5. Analytics Interface Updates
After the announcement of Google Analytics 360 Suite, designed to pull together six products into one powerful interface, including Tag Manager, Analytics, Attribution and Reporting. It’s designed to plug right into AdWords and DoubleClick and ads platforms. The suite is now available and most of the Analytics updates are within this product.
Analytics 360 Suite Now Available
All current Analytics Premium and Adometry customers get the suite.
This product is all about reducing setup times. Running site experiments with different tools can be time consuming and this product deeply integrates with Google Analytics to reduce that time. It’s available as a paid beta for any Analytics 360 customer.
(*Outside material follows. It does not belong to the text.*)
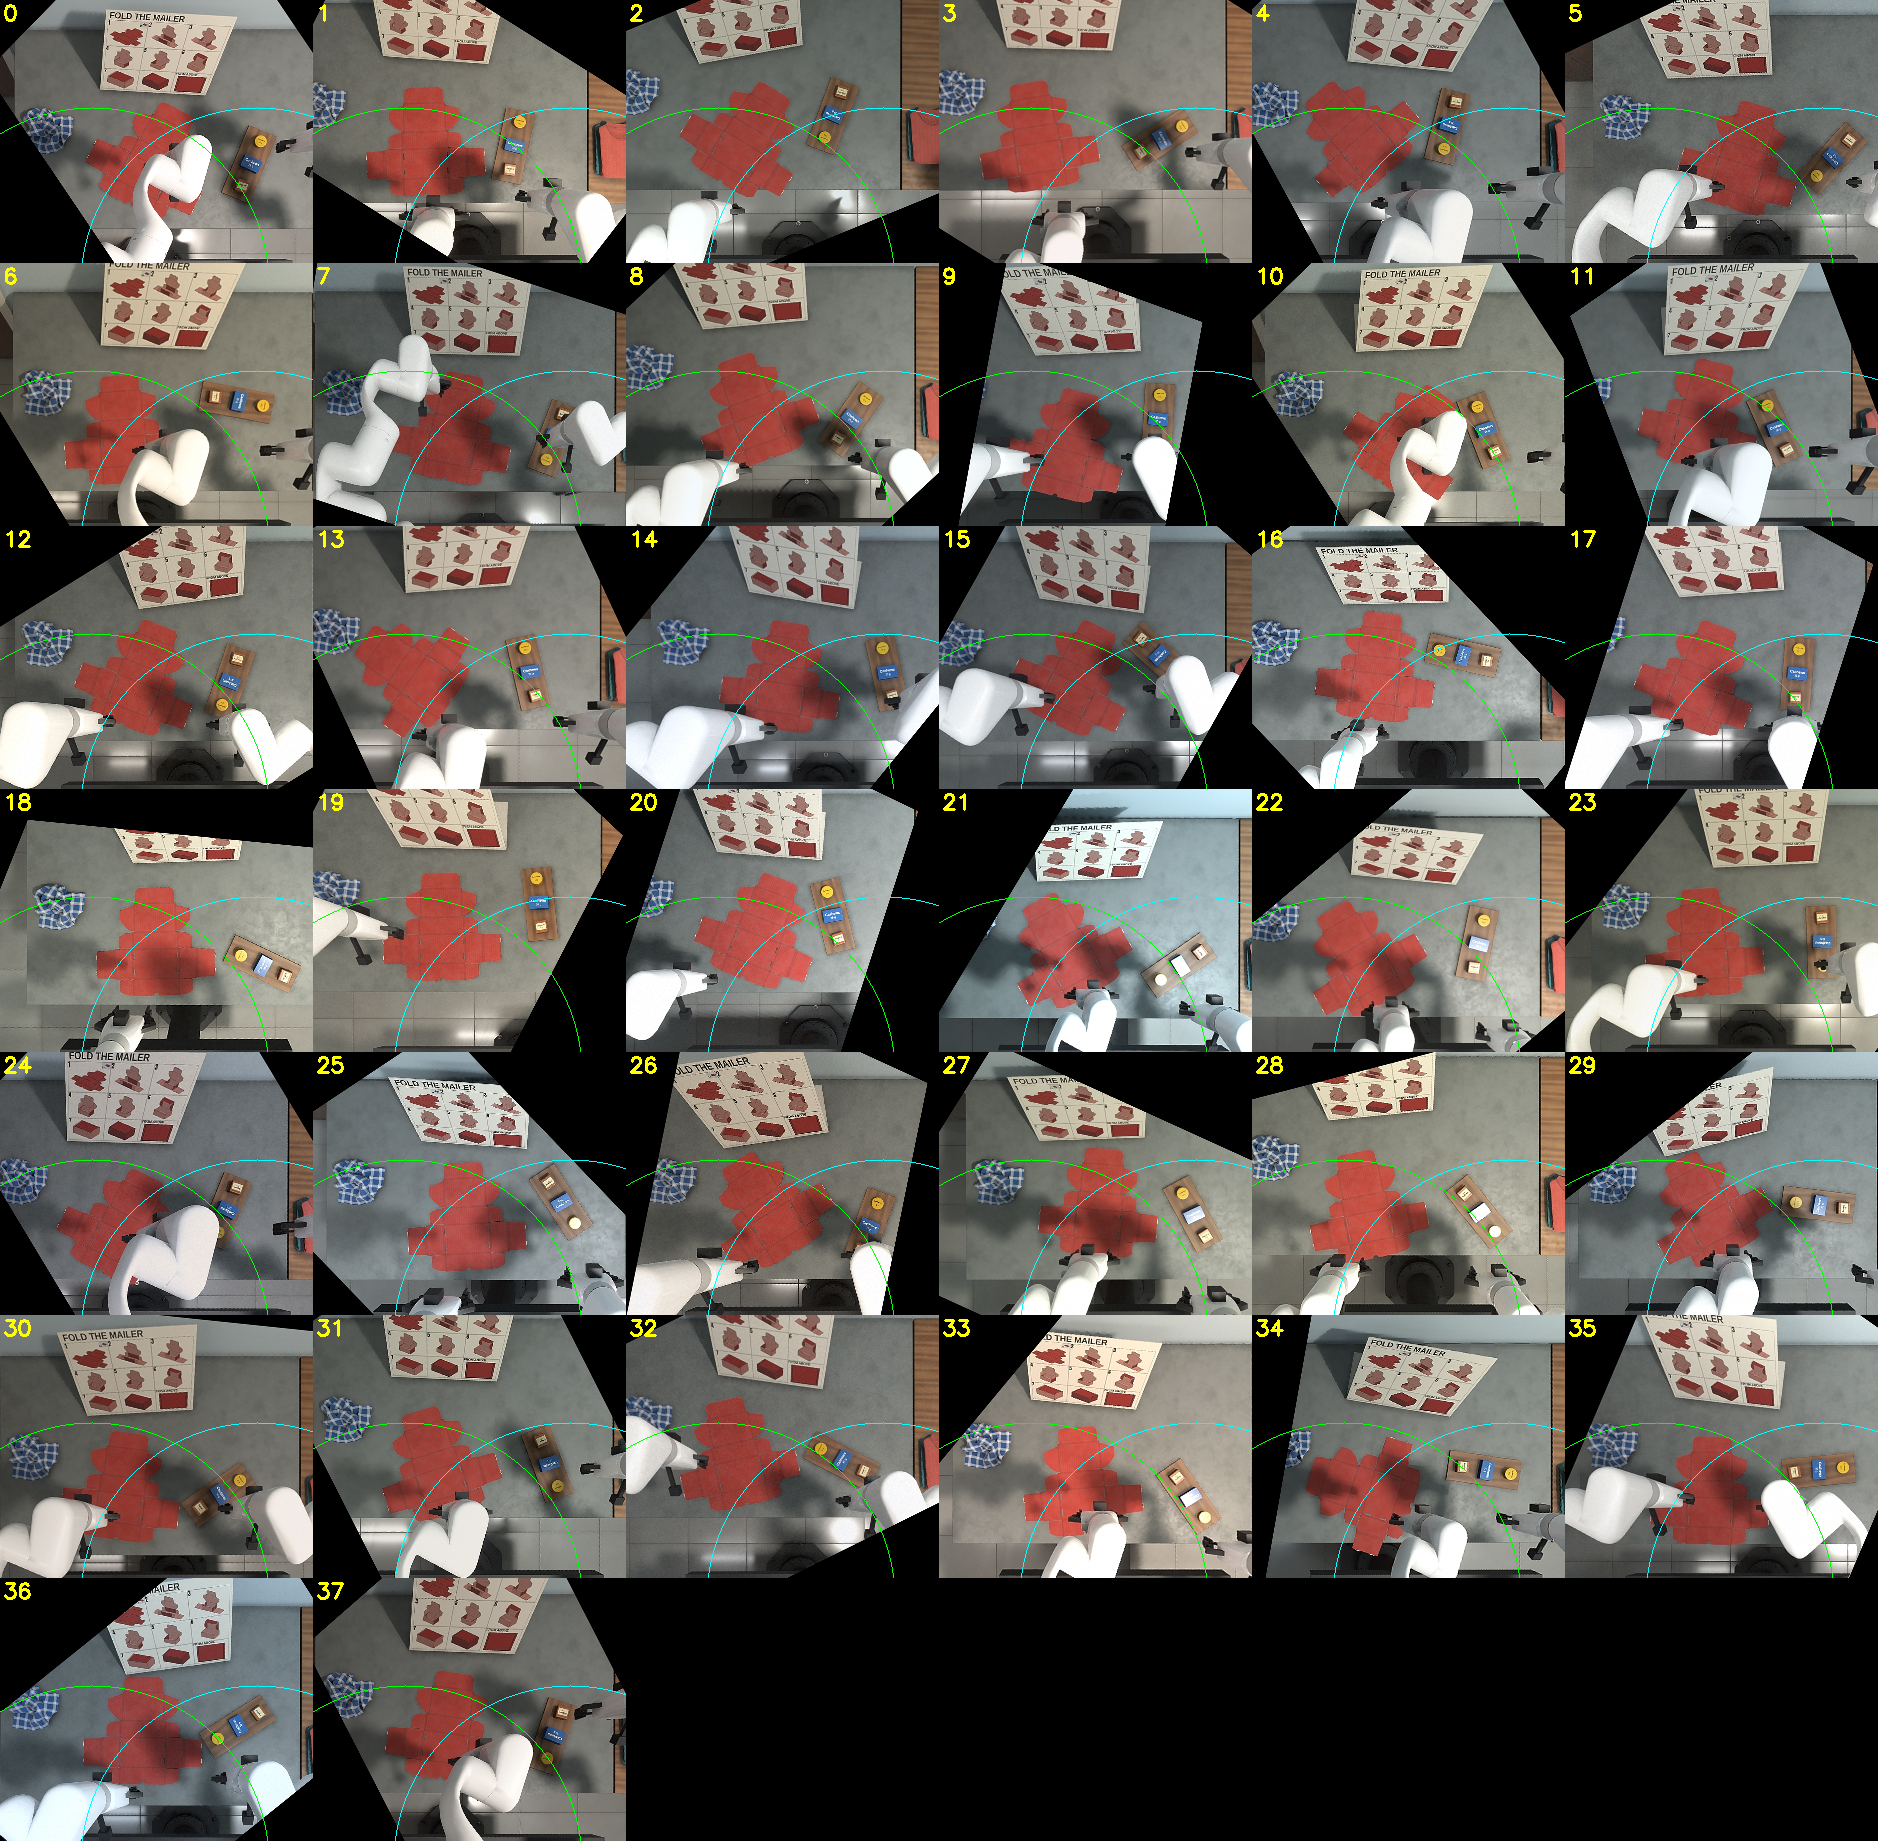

Google will offer a free version of Data Studio 360 which users can use for up to 5 reports, after which they’ll need to upgrade. Both versions have no limits on collaboration, editing or sharing. Freemium is a new model for Google, who normally creates powerful free tools which are then monetized after user adoption. I’ll be interested to see how this works for them. Google does a lot of heavy lifting and charging for their efforts could open new revenue streams for them.
Data Studio 360
Data Studio 360 is a live report that quickly parses lots of data and easily connects different sources, including Big Query, YouTube Analytics and several more. The minute we get big third-party data connectors, this will be a viable replacement for third-party reporting tools.
The time saved in a tool like this is what will make your job so much easier. Right now, we often find ourselves taking days to create reports just to show what happened with our campaigns and properties. A live tool like this helps us take the conversation to why, how and what should we do in future.
Google Data Assistant
Google Assistant (also known as Google Now. No 360 in the title, whew!) is a simple AI within Google. Using this AI and attaching it to your Analytics 360 Suite, you can now ask conversational questions within the interface and have Google parse it and serve you an answer. You can ask the Google Data Assistant questions about your program and have it read your data and serve you an answer.